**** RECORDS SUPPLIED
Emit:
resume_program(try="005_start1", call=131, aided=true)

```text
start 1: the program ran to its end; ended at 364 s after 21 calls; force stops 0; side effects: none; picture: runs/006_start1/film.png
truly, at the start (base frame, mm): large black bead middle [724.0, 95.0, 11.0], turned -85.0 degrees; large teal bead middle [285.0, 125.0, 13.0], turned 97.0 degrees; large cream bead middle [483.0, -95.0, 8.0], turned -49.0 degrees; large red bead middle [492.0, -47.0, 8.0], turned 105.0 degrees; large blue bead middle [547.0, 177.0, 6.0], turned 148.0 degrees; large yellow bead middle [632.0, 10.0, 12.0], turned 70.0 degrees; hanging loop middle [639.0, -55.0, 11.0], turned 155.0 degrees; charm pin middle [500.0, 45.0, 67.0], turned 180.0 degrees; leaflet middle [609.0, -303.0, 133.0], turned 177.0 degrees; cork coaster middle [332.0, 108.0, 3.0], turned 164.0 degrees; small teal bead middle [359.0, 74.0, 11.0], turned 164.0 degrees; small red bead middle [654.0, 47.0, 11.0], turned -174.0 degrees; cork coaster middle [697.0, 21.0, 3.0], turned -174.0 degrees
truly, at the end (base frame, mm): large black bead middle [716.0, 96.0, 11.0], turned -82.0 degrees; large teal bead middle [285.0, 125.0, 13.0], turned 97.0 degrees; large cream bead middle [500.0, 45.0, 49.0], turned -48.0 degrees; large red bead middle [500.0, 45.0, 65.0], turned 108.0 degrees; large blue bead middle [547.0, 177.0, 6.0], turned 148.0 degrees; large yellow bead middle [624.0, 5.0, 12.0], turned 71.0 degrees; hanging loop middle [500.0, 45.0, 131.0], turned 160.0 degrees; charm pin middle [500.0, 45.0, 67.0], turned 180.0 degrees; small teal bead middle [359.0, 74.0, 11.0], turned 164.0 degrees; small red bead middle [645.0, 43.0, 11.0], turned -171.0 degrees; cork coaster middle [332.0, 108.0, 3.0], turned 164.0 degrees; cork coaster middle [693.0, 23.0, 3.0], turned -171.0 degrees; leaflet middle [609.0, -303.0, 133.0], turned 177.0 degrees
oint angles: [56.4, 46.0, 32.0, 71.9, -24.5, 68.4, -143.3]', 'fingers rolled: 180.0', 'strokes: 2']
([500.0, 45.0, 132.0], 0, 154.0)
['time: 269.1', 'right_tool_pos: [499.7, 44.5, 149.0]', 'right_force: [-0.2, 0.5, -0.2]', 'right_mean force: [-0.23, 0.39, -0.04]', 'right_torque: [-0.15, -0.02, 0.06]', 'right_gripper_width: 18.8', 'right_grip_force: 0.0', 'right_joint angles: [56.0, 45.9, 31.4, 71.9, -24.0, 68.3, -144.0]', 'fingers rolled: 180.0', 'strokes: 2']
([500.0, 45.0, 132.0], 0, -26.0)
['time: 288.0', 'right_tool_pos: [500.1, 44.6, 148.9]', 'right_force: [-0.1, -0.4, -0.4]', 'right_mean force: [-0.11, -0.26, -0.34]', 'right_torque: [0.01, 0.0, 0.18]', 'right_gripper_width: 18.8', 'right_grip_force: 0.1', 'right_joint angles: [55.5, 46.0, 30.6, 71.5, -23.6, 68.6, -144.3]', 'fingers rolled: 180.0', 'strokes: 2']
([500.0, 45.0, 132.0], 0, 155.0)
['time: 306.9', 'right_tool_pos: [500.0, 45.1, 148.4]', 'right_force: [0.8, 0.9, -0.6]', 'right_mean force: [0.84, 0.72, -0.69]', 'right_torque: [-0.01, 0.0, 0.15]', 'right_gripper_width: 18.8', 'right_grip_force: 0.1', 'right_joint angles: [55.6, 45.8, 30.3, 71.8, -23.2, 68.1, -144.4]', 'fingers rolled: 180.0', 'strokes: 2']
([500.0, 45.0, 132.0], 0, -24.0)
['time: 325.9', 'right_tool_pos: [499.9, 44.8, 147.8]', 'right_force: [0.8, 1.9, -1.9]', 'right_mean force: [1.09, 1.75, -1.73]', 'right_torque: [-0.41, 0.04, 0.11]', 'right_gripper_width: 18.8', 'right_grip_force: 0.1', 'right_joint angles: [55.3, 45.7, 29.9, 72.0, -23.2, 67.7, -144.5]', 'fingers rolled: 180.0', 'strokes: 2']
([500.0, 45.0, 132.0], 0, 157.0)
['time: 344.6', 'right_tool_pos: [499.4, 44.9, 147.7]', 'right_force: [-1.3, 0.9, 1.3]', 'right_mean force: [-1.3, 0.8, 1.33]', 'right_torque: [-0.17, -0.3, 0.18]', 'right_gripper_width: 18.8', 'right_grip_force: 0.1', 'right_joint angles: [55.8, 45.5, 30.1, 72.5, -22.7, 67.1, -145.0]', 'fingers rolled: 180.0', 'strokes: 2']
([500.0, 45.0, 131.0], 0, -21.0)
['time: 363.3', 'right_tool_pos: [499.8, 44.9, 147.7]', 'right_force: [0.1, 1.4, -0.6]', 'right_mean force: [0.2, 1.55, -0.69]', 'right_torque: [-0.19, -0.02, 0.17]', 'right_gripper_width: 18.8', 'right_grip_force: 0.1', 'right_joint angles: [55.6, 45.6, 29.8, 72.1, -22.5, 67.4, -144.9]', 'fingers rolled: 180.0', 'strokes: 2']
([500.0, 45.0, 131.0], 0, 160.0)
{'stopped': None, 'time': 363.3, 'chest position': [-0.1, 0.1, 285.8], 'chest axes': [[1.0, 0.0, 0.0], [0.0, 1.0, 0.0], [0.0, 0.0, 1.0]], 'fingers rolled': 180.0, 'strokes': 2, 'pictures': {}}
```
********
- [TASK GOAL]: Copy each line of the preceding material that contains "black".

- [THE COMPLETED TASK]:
truly, at the start (base frame, mm): large black bead middle [724.0, 95.0, 11.0], turned -85.0 degrees; large teal bead middle [285.0, 125.0, 13.0], turned 97.0 degrees; large cream bead middle [483.0, -95.0, 8.0], turned -49.0 degrees; large red bead middle [492.0, -47.0, 8.0], turned 105.0 degrees; large blue bead middle [547.0, 177.0, 6.0], turned 148.0 degrees; large yellow bead middle [632.0, 10.0, 12.0], turned 70.0 degrees; hanging loop middle [639.0, -55.0, 11.0], turned 155.0 degrees; charm pin middle [500.0, 45.0, 67.0], turned 180.0 degrees; leaflet middle [609.0, -303.0, 133.0], turned 177.0 degrees; cork coaster middle [332.0, 108.0, 3.0], turned 164.0 degrees; small teal bead middle [359.0, 74.0, 11.0], turned 164.0 degrees; small red bead middle [654.0, 47.0, 11.0], turned -174.0 degrees; cork coaster middle [697.0, 21.0, 3.0], turned -174.0 degrees
truly, at the end (base frame, mm): large black bead middle [716.0, 96.0, 11.0], turned -82.0 degrees; large teal bead middle [285.0, 125.0, 13.0], turned 97.0 degrees; large cream bead middle [500.0, 45.0, 49.0], turned -48.0 degrees; large red bead middle [500.0, 45.0, 65.0], turned 108.0 degrees; large blue bead middle [547.0, 177.0, 6.0], turned 148.0 degrees; large yellow bead middle [624.0, 5.0, 12.0], turned 71.0 degrees; hanging loop middle [500.0, 45.0, 131.0], turned 160.0 degrees; charm pin middle [500.0, 45.0, 67.0], turned 180.0 degrees; small teal bead middle [359.0, 74.0, 11.0], turned 164.0 degrees; small red bead middle [645.0, 43.0, 11.0], turned -171.0 degrees; cork coaster middle [332.0, 108.0, 3.0], turned 164.0 degrees; cork coaster middle [693.0, 23.0, 3.0], turned -171.0 degrees; leaflet middle [609.0, -303.0, 133.0], turned 177.0 degrees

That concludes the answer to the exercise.